El Colegio Hijas de Allende fue fundado en 1874 en la Ciudad de Pachuca, Hgo., y cerró sus puertas casi cien años después.
El cuidado de las internas estaba a cargo de una maestra de la que nunca se supo el nombre, de ascendencia inglesa, alta, de tez muy blanca, pelo totalmente plateado por el paso de los años, se destacaba ante todo por aquellos ojos plomizos un tanto tristes, un tanto llorosos, que inspiraban ternura y confianza. Cuando alguna maestra de la primaria llegaba a faltar. Miss Vargas, la directora, le comisionaba para atender al grupo.
Aquella adorada maestra cerró sus ojos para dormir una lluviosa noche de septiembre, después de haberse cerciorado que todas las internas estaban en los dormitorios, los cerró esa noche para no volverlos abrir más, murió de manera callada y sencilla, cual había sido su vida. Cuando al día siguiente no se levantó, como era su costumbre, a las 5 y media de la mañana, las internas fueron hasta el sitio donde dormía, detrás de unos biombos en el más grande de los dormitorios y la encontraron con los ojos cerrados, esbozando una especie de sonrisa y placidez, por lo que decidieron no despertarla, se bañaron y desayunaron, tendieron sus camas y bajaron a las clases del turno matutino.

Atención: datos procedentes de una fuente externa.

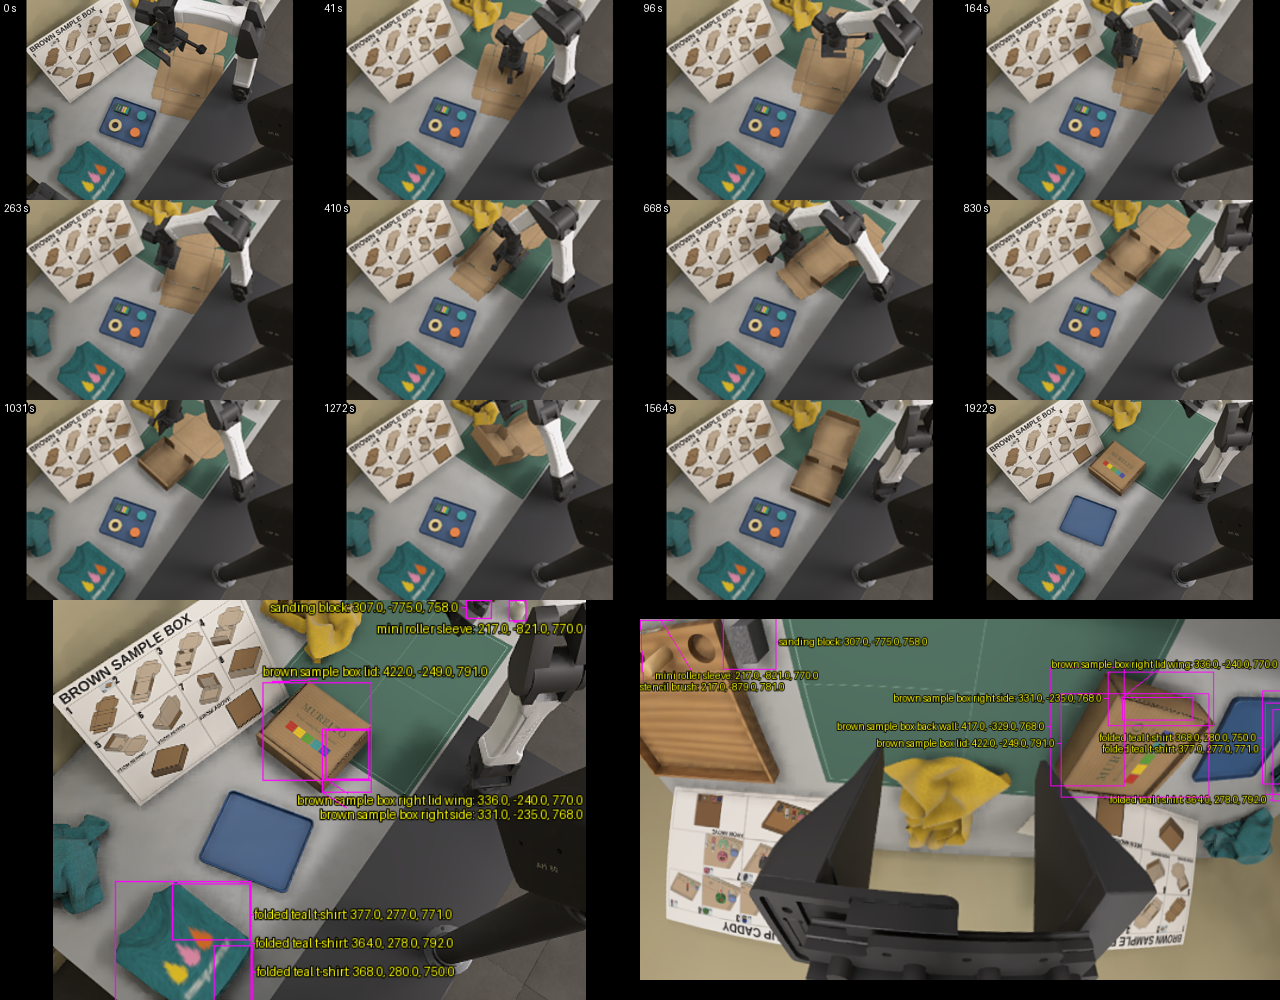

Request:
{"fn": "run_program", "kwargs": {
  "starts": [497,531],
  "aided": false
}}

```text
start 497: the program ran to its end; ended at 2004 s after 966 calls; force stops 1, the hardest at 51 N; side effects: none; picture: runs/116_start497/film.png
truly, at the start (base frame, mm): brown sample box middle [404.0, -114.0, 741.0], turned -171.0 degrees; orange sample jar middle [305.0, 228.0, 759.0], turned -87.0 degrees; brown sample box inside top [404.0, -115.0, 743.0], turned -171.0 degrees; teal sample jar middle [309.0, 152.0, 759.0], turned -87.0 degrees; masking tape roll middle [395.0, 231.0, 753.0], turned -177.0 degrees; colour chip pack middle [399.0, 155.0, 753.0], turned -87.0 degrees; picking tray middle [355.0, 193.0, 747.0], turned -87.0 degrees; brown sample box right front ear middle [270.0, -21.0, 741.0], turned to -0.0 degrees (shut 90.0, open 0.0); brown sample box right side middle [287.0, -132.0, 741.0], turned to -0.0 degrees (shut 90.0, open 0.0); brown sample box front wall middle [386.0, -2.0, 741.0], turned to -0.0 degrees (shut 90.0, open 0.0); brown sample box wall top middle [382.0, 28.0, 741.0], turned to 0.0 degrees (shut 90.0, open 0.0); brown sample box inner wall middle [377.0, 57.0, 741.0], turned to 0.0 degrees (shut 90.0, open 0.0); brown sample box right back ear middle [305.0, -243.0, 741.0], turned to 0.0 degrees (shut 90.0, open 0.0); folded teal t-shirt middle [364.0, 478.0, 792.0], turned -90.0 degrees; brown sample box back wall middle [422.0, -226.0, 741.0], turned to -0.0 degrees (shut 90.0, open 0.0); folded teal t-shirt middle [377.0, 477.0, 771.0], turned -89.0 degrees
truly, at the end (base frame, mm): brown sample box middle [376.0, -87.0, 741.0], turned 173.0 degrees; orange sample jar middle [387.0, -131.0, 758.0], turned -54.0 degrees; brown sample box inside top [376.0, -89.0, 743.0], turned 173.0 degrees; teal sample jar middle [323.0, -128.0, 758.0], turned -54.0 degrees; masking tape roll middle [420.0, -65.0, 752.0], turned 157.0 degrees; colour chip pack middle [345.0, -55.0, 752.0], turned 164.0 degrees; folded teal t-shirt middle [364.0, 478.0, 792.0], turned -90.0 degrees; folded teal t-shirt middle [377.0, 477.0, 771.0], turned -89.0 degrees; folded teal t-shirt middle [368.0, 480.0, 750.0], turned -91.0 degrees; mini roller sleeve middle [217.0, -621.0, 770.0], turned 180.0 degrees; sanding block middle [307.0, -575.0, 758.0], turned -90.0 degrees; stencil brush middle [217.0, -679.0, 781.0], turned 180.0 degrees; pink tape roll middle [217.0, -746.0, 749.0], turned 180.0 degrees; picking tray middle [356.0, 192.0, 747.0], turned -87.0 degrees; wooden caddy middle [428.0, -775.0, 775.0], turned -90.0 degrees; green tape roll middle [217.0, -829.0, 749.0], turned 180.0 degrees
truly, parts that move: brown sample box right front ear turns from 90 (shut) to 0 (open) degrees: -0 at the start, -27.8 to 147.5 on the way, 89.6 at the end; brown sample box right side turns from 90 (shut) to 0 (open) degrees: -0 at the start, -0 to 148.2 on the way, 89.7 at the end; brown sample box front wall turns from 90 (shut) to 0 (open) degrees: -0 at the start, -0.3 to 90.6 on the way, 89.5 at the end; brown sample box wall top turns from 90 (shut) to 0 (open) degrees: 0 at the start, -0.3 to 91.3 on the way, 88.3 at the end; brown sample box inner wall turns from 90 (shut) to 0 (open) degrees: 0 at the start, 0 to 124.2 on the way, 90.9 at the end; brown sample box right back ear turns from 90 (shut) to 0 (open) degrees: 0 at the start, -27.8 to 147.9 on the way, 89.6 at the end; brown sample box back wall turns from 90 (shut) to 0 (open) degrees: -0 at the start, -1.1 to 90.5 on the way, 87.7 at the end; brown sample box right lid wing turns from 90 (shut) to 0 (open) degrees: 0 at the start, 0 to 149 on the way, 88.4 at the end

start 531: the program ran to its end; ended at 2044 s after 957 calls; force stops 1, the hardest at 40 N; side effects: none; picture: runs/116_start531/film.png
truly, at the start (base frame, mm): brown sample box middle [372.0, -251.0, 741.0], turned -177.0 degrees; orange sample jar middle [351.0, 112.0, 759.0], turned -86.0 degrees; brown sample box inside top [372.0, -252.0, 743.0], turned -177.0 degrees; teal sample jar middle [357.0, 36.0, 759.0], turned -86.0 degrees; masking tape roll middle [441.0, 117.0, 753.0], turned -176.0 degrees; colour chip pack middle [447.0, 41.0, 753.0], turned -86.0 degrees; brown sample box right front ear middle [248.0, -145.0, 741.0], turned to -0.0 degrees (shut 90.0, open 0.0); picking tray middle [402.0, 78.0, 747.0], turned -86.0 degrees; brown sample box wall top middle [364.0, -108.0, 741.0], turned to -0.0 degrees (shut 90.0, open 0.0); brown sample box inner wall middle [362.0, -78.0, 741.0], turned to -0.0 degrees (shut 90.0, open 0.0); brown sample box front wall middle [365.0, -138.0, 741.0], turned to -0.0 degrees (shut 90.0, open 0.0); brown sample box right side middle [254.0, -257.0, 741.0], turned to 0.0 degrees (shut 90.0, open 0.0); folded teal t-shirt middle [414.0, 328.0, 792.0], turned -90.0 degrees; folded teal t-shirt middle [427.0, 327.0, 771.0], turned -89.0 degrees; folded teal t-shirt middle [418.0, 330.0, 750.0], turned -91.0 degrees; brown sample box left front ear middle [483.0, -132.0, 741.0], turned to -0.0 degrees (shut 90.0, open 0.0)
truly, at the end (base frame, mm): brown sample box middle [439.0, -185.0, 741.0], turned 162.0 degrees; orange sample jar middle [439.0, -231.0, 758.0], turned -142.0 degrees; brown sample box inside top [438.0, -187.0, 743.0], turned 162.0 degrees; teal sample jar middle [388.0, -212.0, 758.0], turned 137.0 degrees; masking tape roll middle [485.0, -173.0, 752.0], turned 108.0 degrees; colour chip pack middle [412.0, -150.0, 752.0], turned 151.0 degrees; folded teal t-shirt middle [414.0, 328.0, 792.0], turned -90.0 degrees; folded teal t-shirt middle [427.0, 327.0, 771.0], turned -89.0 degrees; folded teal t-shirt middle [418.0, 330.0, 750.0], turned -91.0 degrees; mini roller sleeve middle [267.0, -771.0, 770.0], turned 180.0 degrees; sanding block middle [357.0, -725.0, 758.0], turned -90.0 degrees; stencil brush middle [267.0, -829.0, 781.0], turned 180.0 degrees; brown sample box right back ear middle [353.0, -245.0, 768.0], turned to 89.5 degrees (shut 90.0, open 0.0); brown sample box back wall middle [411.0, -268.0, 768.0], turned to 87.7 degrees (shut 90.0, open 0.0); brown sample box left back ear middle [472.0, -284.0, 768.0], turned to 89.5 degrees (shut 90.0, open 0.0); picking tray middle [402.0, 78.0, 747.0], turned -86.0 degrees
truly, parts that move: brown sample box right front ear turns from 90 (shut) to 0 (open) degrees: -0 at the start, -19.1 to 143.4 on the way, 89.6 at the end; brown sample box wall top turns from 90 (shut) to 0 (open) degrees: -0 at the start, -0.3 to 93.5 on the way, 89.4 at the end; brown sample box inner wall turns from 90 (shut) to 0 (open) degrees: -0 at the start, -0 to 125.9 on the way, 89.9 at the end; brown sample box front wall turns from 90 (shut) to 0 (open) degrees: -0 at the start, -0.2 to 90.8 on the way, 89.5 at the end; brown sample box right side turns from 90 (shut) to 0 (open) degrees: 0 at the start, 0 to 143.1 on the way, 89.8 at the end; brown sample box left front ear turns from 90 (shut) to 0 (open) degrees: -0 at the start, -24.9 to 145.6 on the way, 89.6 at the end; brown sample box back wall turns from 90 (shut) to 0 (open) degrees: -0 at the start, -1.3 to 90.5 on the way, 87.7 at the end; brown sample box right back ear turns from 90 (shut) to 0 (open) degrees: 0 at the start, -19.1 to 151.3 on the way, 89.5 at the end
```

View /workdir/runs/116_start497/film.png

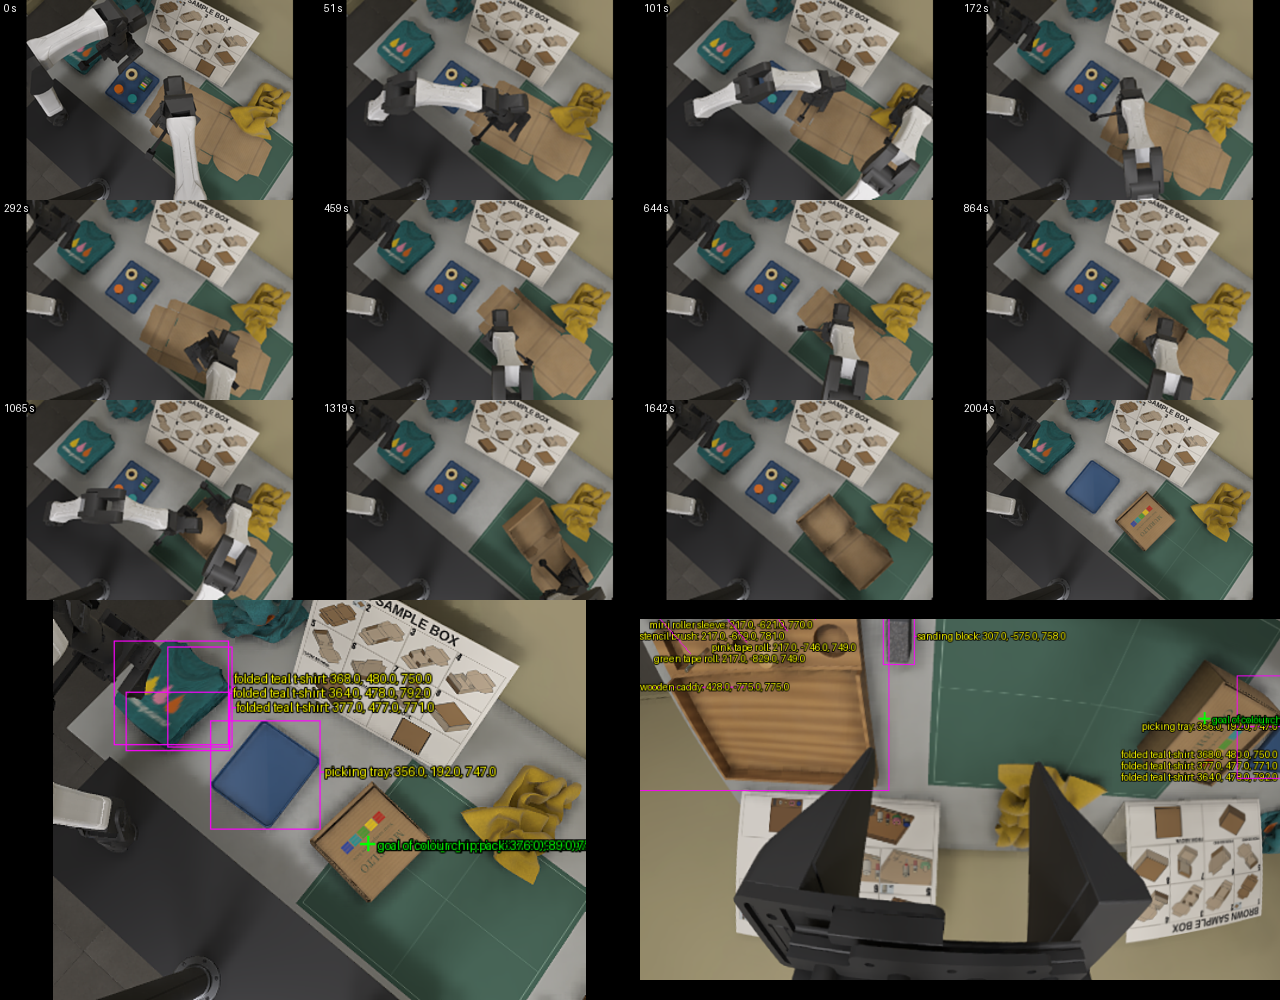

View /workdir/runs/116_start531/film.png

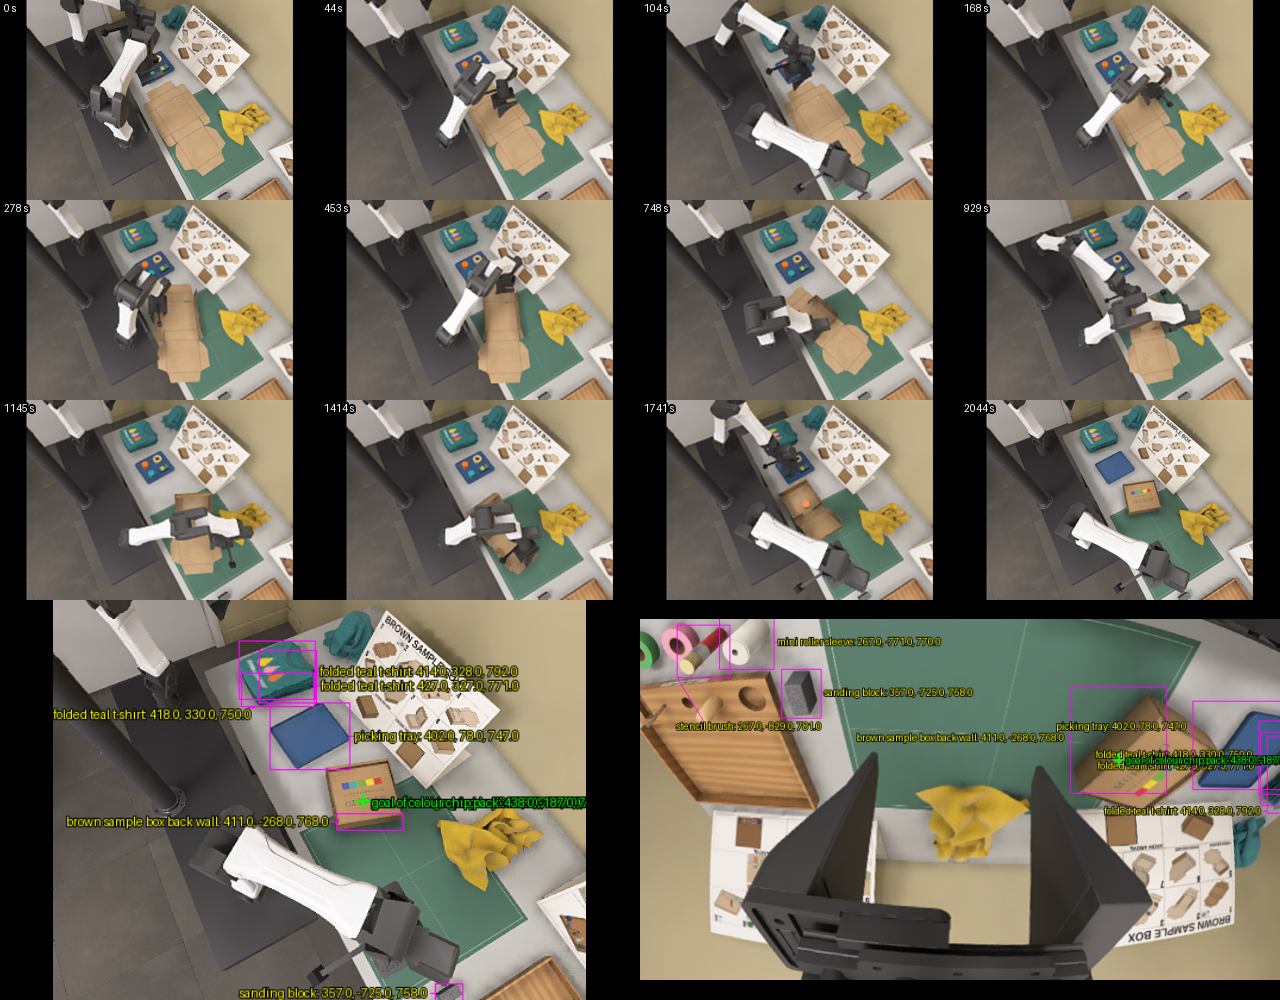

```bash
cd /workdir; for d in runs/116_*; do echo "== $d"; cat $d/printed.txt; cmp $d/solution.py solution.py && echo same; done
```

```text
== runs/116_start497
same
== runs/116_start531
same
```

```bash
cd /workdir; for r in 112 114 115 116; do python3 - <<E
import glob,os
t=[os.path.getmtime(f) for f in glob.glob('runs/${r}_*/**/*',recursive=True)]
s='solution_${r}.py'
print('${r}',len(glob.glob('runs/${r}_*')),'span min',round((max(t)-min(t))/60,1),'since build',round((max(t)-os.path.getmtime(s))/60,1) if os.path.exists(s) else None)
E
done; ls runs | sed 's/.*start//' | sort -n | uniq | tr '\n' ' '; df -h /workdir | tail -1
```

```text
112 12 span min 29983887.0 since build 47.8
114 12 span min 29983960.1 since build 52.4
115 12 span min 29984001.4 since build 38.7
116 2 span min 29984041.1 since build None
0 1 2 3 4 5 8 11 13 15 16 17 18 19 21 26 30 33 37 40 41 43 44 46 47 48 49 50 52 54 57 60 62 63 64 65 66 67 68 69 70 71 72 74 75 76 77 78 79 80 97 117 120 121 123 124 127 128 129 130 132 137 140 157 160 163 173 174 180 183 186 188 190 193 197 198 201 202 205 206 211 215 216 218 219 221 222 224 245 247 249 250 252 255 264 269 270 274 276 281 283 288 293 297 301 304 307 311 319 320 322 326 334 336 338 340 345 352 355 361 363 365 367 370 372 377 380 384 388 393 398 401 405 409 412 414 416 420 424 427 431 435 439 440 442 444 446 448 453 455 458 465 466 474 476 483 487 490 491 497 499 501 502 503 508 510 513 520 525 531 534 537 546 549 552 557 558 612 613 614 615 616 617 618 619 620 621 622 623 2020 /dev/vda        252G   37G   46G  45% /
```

Al medio día, al subir al almuerzo de las doce y cuarto, la encontraron igual y decidieron no despertarla. Fue ya por la tarde noche, cuando la maestra Clara Conde, quien subió a eso de las cuatro de la tarde, la que se percató de que había muerto la más buena y bondadosa de las maestras. Hubo luto no sólo en la Escuela sino en la ciudad entera, alumnos y ex-alumnos acudieron a darle el último adiós, en el patio mayor de la escuela y el féretro fue cargado por las calles hasta llegar casi dos horas después al panteón de San Bartolo.
Cuenta Isabel Márquez, una de las internas de aquellos años, que durante las noches siguientes, las internas escucharon los pasos de la difunta maestra y hasta pudieron ver la lucecita de la lámpara sorda con la que revisaba los dormitorios, era tal el azoro, dice Isabel, que en menos de un mes tres internas se dieron de baja de la escuela y el resto resintió los efectos del no poder dormir por el desasosiego de aquellos hechos.
La escuela contrató los servicios de hasta tres prefectas para sustituirla, pero todas renunciaban sino en la primera sí en la segunda noche, la misma Isabel Márquez, cuando llegó a su pueblo, suplicó a sus padres la reubicaran en otro plantel, pero estos no creyeron aquellas a las que denominarán patrañas de su hija. Fue entonces cuando una de las amigas de la ex-Prefecta del internado, una señorita de apellido Brown, de origen norteamericano, que impartía clases de inglés en el Colegio, tanto en la primaria como en la secundaria y en la escuela de comercio, subió al dormitorio, donde permaneció por cerca de tres horas. Dice Isabel que la visitante se metió tras los biombos durante todo ese tiempo, se le oía platicar y de ves en cuando sollozar. Finalmente salió llevando en sus manos una cajita de madera tipo olinalá, misma que solicitó llevarse, a fin de entregarla a cierta persona.
Cuando salió Miss Brown, les dijo a las internas: «Hoy estará por aquí nuestra amada amiga por última vez, despídanse de ella, es su deseo. Sobrecogidas por aquella declaración, las internas vieron llegar la noche en medio de un gran miedo y expectación, como a las diez y cuarto escucharon los pasos que habían oído cada noche y observaron como la lamparita iluminaba cada una de las camas luego la mortecina luz se perdió tras el biombo y unos segundos después éste se vino abajo, cayendo estrepitosamente al suelo, pero lejos de causar azoro entre las internas, hubo un sentimiento de paz interna que, dice Isabel, no había ni ha sentido jamás y a partir de entonces nada anormal volvió a sentirse en los dormitorios del internado del Colegio Hijas de Allende.